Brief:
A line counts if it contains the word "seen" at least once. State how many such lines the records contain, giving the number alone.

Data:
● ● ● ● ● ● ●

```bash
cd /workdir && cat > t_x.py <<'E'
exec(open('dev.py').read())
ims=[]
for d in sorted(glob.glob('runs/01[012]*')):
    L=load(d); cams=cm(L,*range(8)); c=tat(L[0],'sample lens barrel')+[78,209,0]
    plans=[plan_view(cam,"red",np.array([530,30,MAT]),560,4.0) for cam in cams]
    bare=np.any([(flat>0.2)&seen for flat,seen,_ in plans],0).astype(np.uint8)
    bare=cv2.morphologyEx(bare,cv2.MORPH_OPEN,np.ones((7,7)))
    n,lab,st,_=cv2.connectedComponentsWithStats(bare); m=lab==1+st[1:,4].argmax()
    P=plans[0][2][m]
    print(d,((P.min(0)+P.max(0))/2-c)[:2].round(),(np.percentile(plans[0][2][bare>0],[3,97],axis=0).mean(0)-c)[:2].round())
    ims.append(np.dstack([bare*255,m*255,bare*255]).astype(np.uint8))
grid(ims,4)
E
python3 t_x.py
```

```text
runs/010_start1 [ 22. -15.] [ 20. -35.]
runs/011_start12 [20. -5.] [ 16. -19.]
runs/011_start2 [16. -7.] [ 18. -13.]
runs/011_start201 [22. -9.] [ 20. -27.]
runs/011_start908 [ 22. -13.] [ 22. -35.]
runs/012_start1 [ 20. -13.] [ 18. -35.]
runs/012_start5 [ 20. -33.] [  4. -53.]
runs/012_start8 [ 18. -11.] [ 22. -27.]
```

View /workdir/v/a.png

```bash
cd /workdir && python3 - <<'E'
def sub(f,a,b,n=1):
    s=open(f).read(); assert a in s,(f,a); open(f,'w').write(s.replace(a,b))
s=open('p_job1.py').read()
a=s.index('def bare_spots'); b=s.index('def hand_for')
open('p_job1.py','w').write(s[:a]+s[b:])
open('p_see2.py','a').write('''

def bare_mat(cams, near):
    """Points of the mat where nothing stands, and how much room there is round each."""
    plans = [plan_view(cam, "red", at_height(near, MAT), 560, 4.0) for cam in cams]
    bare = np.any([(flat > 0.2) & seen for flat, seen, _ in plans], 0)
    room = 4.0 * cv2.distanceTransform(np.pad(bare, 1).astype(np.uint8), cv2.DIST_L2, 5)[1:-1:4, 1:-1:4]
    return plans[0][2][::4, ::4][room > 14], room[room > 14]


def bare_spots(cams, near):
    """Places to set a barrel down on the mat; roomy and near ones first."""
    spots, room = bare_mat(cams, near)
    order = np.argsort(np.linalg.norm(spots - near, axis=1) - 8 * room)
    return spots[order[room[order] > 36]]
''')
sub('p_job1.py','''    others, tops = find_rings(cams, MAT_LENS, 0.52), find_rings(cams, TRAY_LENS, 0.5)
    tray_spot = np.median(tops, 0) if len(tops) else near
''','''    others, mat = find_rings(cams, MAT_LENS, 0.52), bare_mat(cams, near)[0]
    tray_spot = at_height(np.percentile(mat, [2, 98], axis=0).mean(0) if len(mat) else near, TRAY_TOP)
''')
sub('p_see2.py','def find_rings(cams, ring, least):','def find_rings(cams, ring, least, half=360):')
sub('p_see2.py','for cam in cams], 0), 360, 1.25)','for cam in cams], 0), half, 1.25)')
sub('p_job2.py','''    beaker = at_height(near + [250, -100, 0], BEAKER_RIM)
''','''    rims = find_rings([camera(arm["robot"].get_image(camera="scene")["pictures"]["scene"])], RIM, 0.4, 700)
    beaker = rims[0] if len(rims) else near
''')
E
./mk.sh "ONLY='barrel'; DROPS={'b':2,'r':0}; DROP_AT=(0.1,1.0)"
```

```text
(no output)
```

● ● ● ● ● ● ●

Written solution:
2